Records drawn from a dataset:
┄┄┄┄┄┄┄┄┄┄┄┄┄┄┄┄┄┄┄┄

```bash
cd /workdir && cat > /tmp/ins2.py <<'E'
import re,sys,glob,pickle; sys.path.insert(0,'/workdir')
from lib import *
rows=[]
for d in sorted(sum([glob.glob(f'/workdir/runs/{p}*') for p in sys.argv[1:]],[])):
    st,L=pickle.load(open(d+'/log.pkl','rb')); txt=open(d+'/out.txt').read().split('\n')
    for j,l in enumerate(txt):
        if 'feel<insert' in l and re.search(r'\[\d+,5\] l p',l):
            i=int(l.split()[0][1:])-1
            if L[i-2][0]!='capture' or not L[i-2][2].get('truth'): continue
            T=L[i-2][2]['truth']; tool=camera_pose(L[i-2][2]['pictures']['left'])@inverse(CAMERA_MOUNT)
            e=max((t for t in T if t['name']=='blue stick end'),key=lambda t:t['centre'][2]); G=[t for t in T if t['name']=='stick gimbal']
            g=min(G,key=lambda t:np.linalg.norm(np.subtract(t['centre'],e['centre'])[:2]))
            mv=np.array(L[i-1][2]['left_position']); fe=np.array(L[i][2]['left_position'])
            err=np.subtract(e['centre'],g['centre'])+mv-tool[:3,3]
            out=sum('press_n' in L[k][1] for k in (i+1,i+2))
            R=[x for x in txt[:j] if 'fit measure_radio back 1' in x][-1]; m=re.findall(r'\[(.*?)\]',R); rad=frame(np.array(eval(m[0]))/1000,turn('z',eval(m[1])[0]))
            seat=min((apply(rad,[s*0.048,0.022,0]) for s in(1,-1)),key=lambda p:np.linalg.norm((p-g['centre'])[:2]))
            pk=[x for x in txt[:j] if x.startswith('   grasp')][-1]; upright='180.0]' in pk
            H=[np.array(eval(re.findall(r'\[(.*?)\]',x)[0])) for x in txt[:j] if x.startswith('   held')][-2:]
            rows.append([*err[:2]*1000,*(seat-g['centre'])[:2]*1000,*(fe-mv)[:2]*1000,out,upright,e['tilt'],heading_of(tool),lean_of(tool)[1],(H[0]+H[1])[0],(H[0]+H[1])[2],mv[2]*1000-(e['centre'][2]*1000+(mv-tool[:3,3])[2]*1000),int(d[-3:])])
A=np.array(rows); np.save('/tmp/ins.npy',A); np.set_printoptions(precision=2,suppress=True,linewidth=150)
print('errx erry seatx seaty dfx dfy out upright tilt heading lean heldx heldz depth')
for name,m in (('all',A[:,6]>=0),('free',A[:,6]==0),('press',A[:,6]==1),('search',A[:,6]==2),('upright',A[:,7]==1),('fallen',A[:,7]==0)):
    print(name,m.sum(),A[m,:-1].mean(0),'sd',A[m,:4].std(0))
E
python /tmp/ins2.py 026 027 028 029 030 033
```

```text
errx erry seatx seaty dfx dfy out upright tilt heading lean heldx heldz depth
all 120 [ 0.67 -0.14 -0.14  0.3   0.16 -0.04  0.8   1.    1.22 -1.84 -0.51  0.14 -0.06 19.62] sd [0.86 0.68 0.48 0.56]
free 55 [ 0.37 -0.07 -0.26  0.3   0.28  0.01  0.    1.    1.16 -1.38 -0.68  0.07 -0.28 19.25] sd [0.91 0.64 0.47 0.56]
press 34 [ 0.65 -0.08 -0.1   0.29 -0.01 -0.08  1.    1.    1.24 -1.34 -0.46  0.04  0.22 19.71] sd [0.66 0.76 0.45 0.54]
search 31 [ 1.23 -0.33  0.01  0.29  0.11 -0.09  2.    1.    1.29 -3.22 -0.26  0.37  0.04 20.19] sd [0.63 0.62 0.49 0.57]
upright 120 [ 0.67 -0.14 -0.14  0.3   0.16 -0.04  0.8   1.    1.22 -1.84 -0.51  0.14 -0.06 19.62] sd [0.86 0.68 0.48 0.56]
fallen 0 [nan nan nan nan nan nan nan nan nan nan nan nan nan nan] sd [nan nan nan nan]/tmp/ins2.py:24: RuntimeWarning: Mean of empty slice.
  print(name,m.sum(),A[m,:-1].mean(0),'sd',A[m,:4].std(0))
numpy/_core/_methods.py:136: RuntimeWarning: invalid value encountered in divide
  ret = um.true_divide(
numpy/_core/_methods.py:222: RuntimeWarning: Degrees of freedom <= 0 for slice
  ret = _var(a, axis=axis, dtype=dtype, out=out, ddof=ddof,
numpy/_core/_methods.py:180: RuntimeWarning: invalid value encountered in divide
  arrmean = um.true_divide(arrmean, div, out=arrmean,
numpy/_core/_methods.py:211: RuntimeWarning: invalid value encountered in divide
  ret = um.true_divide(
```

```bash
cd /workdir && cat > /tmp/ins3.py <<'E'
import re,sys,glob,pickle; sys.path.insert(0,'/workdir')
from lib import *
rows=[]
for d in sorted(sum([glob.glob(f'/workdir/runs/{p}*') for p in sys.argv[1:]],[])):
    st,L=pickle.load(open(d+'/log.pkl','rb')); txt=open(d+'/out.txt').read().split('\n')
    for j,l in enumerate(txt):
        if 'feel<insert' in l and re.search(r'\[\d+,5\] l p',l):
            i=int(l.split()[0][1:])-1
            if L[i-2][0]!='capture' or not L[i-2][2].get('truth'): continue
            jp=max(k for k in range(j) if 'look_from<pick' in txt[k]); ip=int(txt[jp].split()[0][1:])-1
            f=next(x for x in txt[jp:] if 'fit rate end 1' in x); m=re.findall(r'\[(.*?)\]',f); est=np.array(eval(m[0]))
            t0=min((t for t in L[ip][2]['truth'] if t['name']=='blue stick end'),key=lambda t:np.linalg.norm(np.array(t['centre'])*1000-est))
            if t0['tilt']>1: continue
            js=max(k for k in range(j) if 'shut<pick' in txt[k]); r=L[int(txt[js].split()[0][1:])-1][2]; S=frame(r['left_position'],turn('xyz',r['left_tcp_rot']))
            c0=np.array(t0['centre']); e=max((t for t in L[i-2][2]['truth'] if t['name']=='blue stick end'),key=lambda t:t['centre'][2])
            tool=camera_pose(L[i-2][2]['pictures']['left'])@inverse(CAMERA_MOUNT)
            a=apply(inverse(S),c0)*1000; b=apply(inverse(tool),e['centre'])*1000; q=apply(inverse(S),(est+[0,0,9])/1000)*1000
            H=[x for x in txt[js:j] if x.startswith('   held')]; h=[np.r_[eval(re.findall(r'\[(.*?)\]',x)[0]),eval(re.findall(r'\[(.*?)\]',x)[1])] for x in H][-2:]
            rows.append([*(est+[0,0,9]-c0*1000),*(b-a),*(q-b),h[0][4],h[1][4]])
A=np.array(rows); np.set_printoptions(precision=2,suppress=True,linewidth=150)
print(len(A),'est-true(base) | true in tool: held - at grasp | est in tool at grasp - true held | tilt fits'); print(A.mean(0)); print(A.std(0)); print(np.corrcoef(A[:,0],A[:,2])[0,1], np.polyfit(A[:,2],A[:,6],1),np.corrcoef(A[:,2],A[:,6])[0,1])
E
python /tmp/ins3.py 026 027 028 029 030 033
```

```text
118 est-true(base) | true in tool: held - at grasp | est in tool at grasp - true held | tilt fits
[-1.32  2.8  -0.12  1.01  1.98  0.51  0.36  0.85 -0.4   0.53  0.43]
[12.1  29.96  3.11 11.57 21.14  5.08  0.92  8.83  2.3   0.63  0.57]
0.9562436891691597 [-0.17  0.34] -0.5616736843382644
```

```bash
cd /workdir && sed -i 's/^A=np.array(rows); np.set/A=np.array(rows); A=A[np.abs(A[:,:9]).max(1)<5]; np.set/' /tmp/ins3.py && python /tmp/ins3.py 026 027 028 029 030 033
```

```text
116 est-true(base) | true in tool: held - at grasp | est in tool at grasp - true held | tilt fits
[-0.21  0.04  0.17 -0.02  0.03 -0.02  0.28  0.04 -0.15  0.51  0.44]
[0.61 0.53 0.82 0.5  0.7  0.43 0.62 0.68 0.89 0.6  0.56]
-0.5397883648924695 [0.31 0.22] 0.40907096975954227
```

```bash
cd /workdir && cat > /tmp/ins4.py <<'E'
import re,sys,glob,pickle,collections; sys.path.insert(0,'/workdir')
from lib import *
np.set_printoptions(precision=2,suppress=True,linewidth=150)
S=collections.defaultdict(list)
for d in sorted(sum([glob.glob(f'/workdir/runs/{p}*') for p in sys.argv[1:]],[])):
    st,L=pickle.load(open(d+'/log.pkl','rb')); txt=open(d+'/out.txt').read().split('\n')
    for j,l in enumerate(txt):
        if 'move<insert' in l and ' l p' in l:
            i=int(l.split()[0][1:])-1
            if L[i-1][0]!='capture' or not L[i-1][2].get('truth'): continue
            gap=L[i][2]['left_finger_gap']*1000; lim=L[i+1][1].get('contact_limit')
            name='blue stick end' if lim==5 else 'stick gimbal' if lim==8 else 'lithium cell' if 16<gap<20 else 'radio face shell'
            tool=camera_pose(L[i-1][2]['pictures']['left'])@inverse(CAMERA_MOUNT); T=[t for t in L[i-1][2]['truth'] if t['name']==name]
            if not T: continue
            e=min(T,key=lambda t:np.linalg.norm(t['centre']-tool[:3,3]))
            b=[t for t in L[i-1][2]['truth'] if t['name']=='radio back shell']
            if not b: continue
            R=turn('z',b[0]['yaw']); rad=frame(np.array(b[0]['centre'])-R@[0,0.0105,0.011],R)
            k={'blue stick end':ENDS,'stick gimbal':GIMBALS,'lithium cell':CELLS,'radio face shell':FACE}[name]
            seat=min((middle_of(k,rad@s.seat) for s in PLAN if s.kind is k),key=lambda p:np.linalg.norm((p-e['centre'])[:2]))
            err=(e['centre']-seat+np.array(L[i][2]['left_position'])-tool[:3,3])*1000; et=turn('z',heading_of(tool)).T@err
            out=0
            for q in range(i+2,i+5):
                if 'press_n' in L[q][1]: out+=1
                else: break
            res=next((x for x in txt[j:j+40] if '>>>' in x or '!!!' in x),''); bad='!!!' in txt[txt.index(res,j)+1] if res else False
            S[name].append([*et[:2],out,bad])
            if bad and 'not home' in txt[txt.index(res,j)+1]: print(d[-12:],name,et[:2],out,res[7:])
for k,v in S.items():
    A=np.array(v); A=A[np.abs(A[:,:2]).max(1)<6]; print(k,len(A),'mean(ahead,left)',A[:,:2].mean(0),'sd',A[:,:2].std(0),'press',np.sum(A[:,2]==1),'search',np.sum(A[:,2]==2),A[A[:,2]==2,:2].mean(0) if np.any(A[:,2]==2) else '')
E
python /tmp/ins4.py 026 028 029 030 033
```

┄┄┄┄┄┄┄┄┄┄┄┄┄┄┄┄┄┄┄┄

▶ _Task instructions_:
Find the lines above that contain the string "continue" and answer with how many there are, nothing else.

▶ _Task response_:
6